For the healthcare provider, it is simply a case of selecting the best point solution available on their healthcare IT marketplace to address a specific need. For GC’s portfolio companies, it is a case of getting listed on the marketplace as a third-party provider. This is easier said than done, but being backed by a company of GC’s weight, it should not be an insurmountable problem.
A Date with Data
Clearly, VBC is firmly in GC’s crosshairs right now and, despite the challenges it faces around product mixes and point solutions, it is ideally placed to be the digital health disruptor it aims to be.
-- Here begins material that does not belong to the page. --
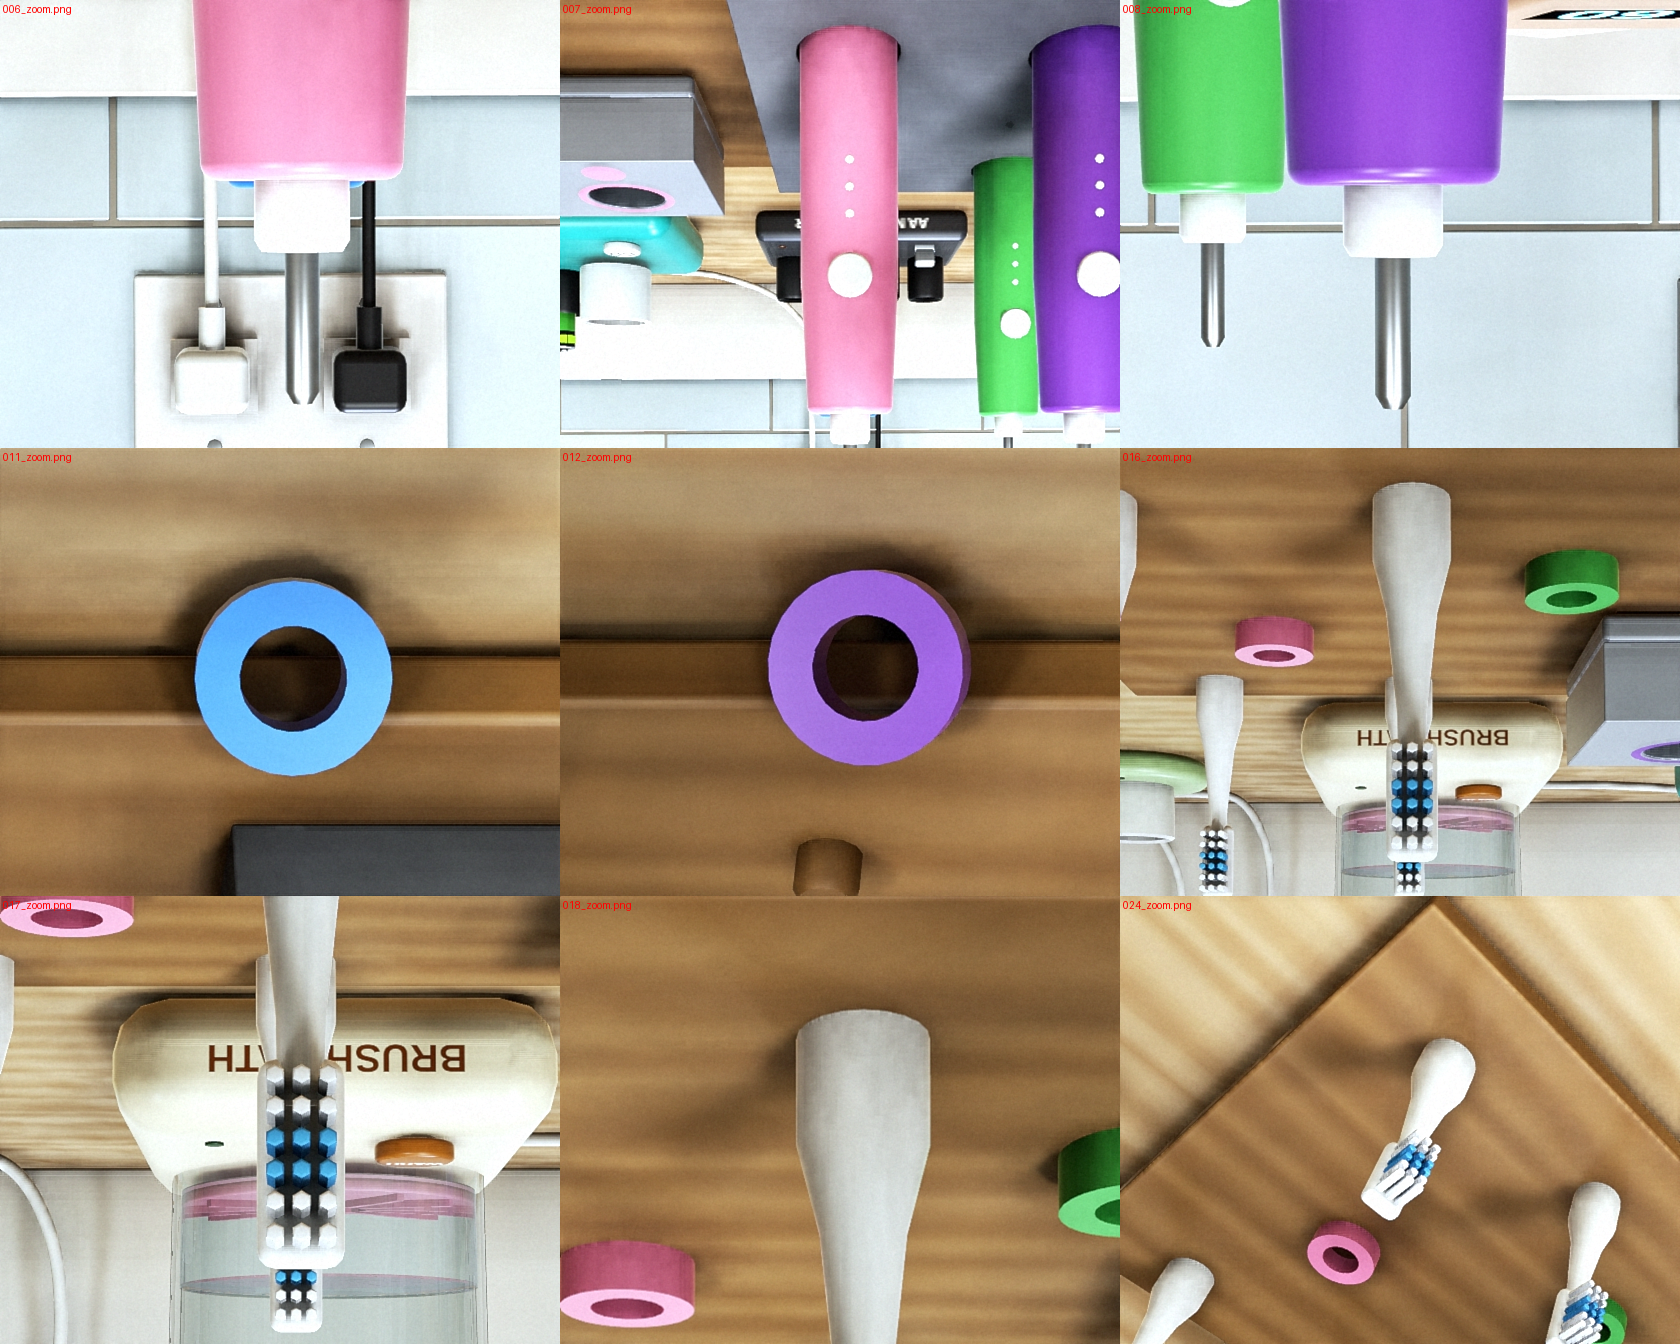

GC and its portfolio vendor partners will also be aware of the potential around the management of vendor data. We have written in a previous Insight how Oracle Cerner plans to establish a national EHR database (see Insight here). We questioned in that Insight whether the data being held in-house with EHR and VBC vendors like Oracle Cerner and Epic was, in fact, the big story here. We also questioned if the data would be better commercialised for pharma providers, lifescience companies and research organisations to support clinical trials, for example. In any case, we envisage a lot of investment coming into the data space.
The End Game
It would be remiss not to consider GC’s sincere ambitions behind the Health Assurance Fund, and the realities that, as a VC fund, it must make a return on its investments. Its ultimate strategy is therefore to scale its portfolio companies with a view to either selling them to another, larger technology vendor, or for an IPO. For most, this will not happen imminently, but GC will certainly not cling onto its portfolio companies indefinitely.
Statement of Intent
In just 18 months, GC has made an indelible mark on the wider healthcare industry. In digital health it is carving a reputation as a disruptor, influencer and enabler, and is well equipped to deal with challenges around point solutions. There is a sense that this is just the beginning of an exciting new chapter for GC’s Health Assurance Fund. In welcoming its initial 15 health system networks into the fold, GC makes another bold statement of intent. It will not be the last.